Bula, the welcome many Australians have been yearning to hear from the friendly faces of the Isle of Smiles, may not be as far off as we think.
Fiji, the South Pacific’s most developed country, has suffered a massive blow since the start of the pandemic, considering tourism makes up nearly 40 per cent of its gross domestic product.
But there is some hope with news that vaccinations are now advancing rapidly around the globe. Tourism Minister Dan Tehan has remained hopeful that a number of travel bubbles will open up as soon as 2022, once the government’s 80 per cent vaccination target is reached.
“The next three to four months will be trying for all of us but there is still a strong ray of sunshine,” Mr Tehan told the tourism sector last week.
“Once we hit that 80 per cent rate by Christmas, we will be able to turn the corner.”
He had also hinted at the reopening of the trans-Tasman bubble between Australia and New Zealand and confirmed officials in the Pacific Islands and Singapore are “very keen” to open doors to Australia once case number and vaccination targets are met.
“Obviously the New Zealand one we had put in place was working successfully,” he continued.
“The Pacific Islands and Singapore are very keen for us to do a bubble and I have committed to work being done. The United States is very keen to engage with us, we will be able to get those bubbles in place. But ultimately it will depend on how countries are dealing with the COVID virus.”
Tourism Fiji CEO Brent Hill said, in an interview with travel industry researcher Skift, that he hopes Australians will soon grace the shores of Fiji. But the country has yet to decide whether it will open to unvaccinated travellers.
“What’s been interesting is that a lot of resorts have taken that time to actually really invest in their properties as well. I think one of the things that I’m really keen to look at with the team going forward is particularly now Fiji more than ever, is actually a place that the world is going to be looking for as we emerged from COVID-19 in the sense that it’s relatively uncrowded.
“You’ve got these beautiful open beaches, you’ve got amazing accommodation where there isn’t a huge amount of people, it’s not a congested city, there’s a lot of outdoor air, et cetera.
“But certainly, that kind of innovation in terms of broadening the appeal of Fiji. I think a lot of people for example in Australia, where I come from, would have no idea that Fiji has amazing things like whitewater rafting, quad bikes, waterfalls. They think it’s all beaches. So that’s exciting to me to really bring that out in due course.”
Mr Hill said that Australia would consider Fiji as one of the first places to start international travel but said that the country would have to rethink its strategy around partnering with COVID-free countries.

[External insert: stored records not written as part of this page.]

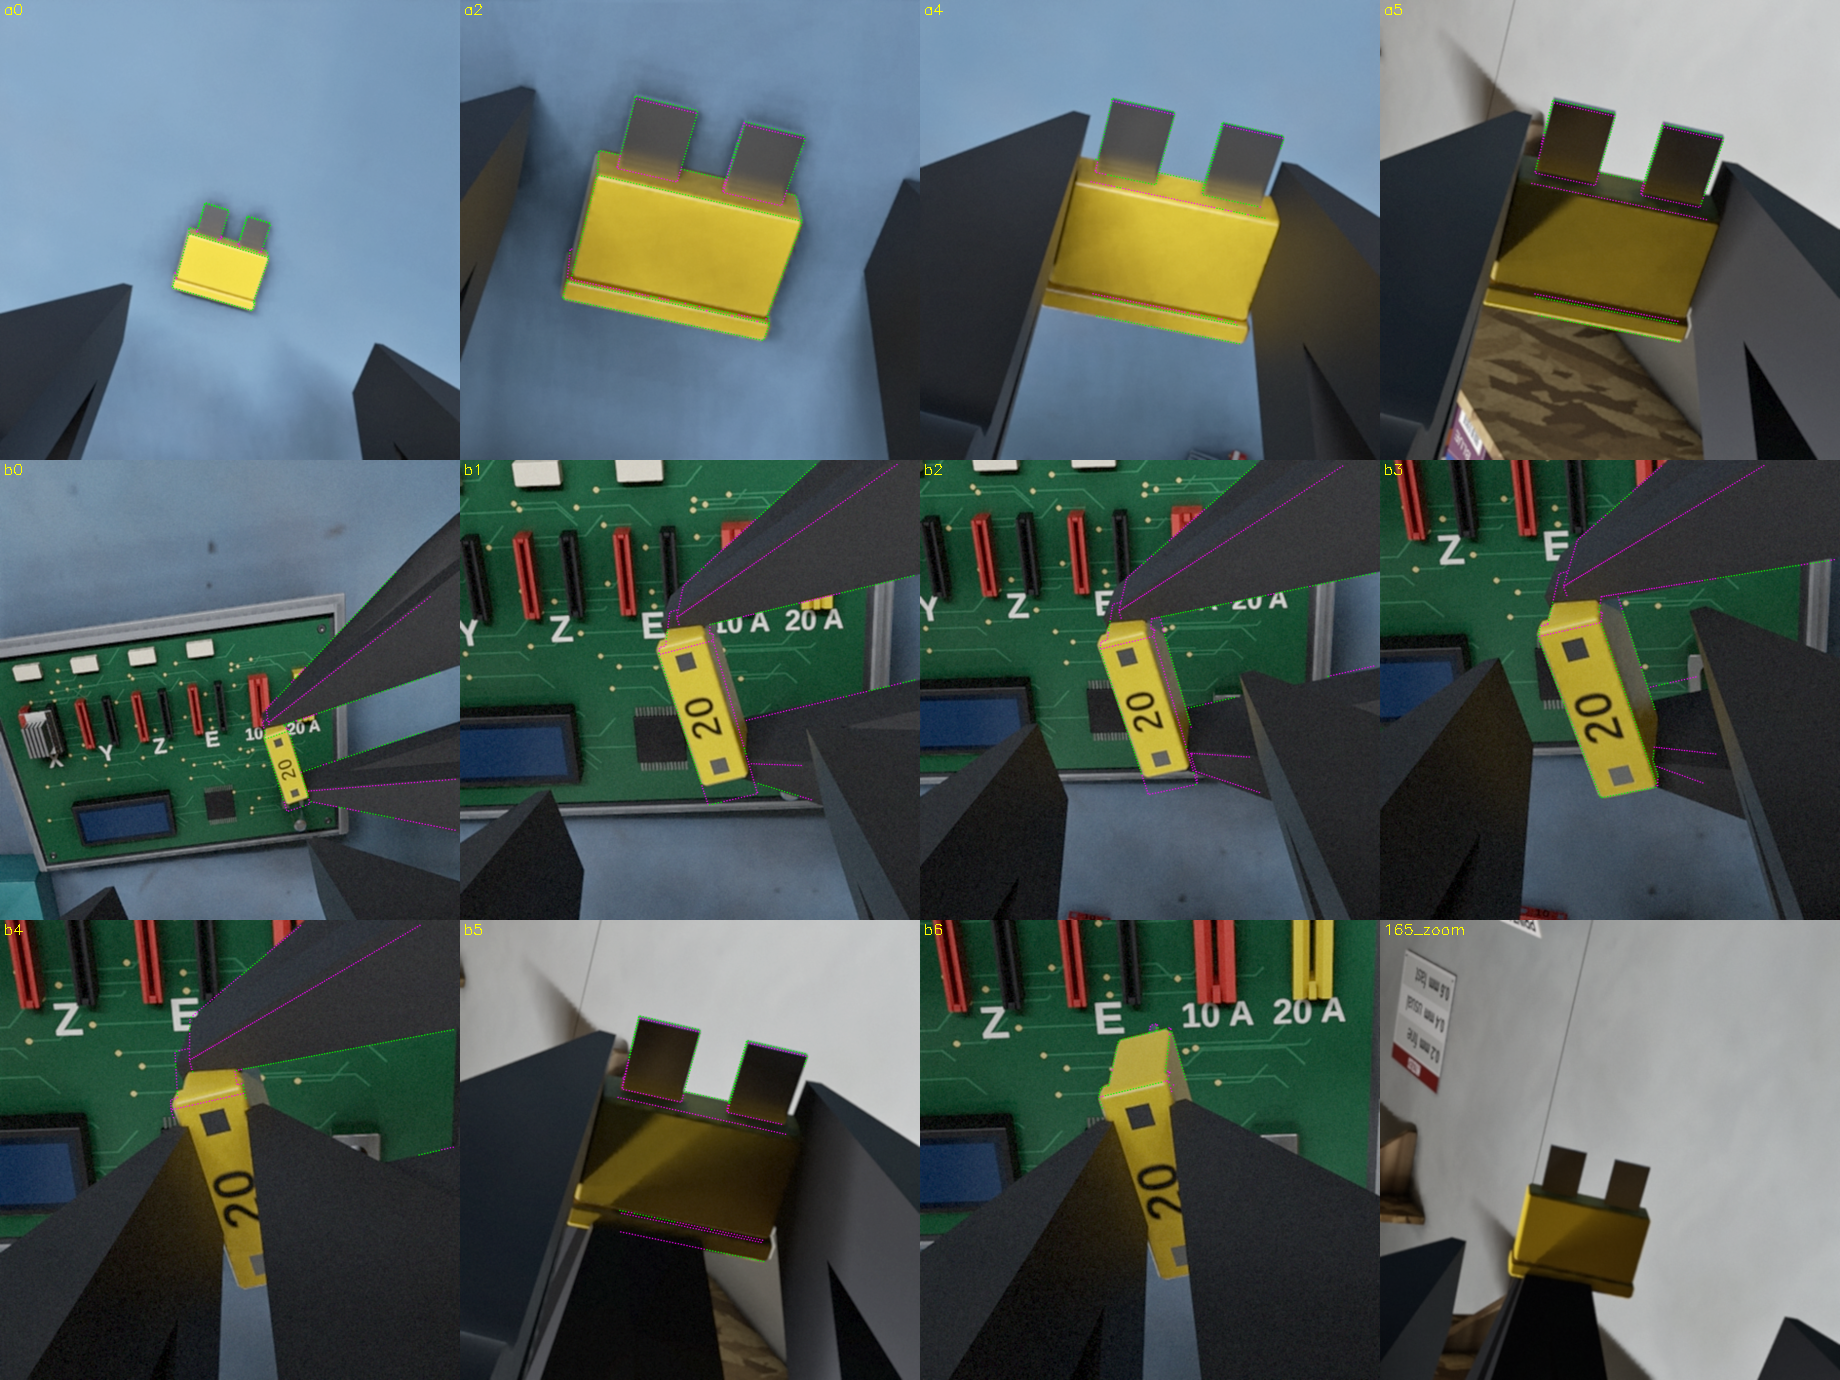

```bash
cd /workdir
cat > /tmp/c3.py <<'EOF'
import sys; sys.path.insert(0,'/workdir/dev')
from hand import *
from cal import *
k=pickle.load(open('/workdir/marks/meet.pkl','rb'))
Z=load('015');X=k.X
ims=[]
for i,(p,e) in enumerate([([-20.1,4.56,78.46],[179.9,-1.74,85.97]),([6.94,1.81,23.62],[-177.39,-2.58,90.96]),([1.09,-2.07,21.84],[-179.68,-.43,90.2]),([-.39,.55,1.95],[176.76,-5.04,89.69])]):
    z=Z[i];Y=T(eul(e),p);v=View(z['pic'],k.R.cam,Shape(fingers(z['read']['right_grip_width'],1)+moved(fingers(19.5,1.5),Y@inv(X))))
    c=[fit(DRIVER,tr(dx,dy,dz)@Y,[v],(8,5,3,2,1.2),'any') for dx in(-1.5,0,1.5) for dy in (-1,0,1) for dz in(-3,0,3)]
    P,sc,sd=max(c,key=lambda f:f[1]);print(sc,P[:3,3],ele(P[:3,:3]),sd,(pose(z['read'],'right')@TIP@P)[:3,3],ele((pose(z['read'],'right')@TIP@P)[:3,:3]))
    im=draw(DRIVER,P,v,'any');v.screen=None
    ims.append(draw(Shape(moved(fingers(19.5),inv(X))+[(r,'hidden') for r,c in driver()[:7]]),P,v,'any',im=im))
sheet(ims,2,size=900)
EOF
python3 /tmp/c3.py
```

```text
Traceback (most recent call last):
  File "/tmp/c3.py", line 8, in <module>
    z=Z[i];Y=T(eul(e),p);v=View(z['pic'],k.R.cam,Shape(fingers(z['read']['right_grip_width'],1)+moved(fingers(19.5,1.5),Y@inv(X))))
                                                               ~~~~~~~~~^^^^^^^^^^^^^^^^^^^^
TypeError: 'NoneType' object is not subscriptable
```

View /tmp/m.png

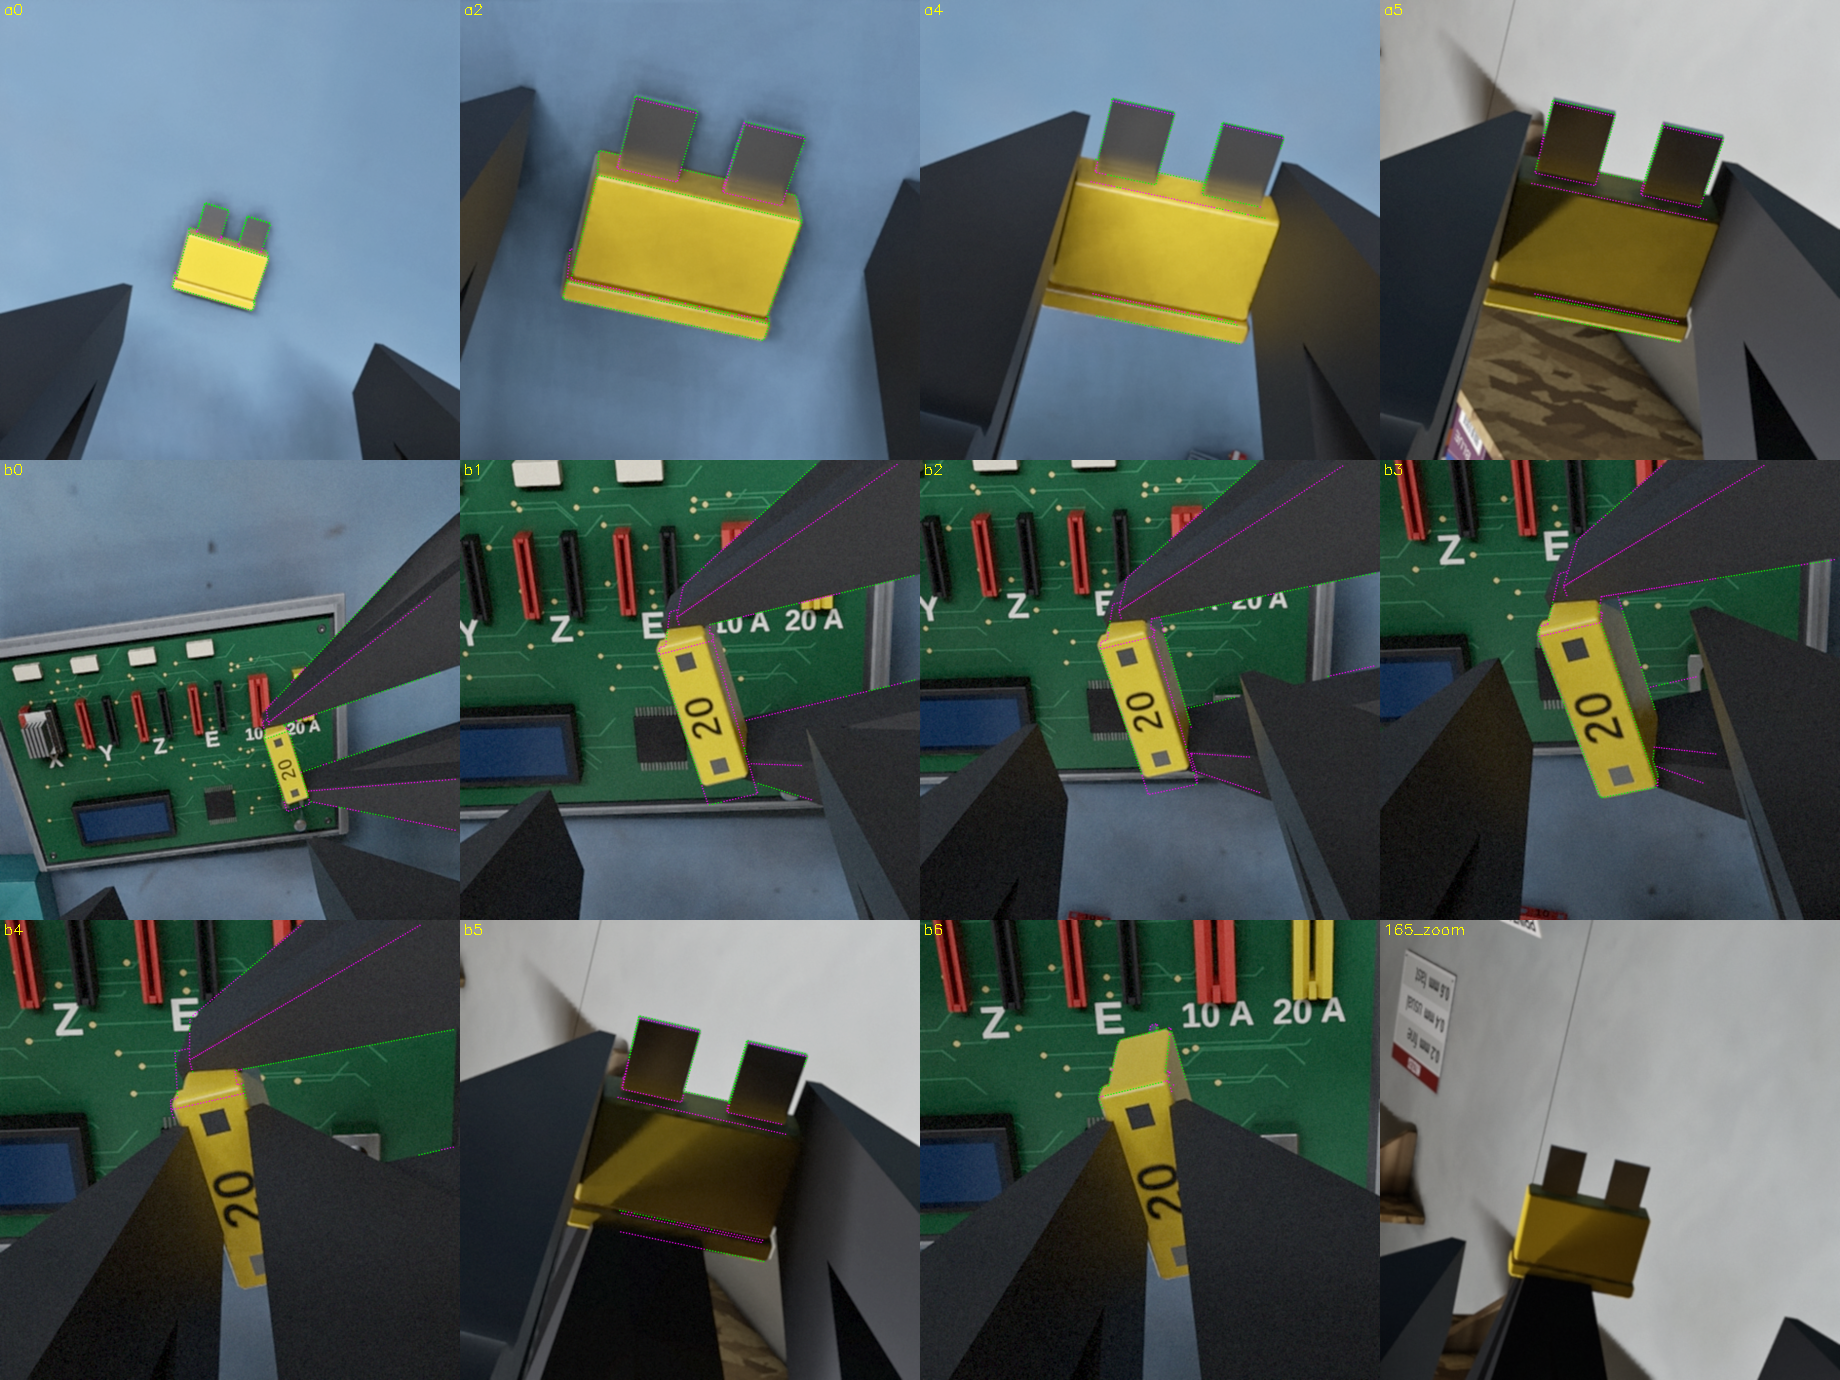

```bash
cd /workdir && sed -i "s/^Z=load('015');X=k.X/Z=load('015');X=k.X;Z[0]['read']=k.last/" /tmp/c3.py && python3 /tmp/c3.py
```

“Fiji would always put its hand up for involvement in any travel bubble, but that was initially around all the zero-COVID locations. So I think now it’s more: how can we open up to vaccinated travellers,” he said.
“I think Australia will still consider the Pacific first before other countries, not based on necessarily where we’re at with COVID or vaccination, but because of that Oceania obligation to each other.”
Singapore, another country which Australia has earmarked as one of the top on the list with which to start a travel bubble, is preparing to re-open its economy and establish quarantine-free corridors for inoculated passengers. The country has reached a milestone with almost 80 per cent of its population vaccinated.
The city state’s multi-ministry pandemic taskforce has announced that it would begin the transition to becoming a “COVID-19 resilient nation” next month, loosening curbs and travel restrictions in a bid to treat the virus as endemic.
But while Australia has longed to establish a Singapore travel bubble, Singapore’s health minister, Ong Ye Jung, did not confirm which countries would be on the list but said “we have to find ways to start opening up borders”.
“Singapore is actually considered a low-risk country by several regions including the United States and large parts of the EU,” he said.
“Singapore-based travellers can already go to these countries without quarantine or [stay-at-home notices]. So it is really up to us if we are comfortable to reciprocate the arrangements and immediately you open up the travel lane.
“The onus is on us, so we have to assess the risk level of some of these potential other countries.”
The country’s finance minister, Lawrence Wong, said Singapore would “start with countries where we assess the risk to be similar to ours, [with] the infection situation under control”.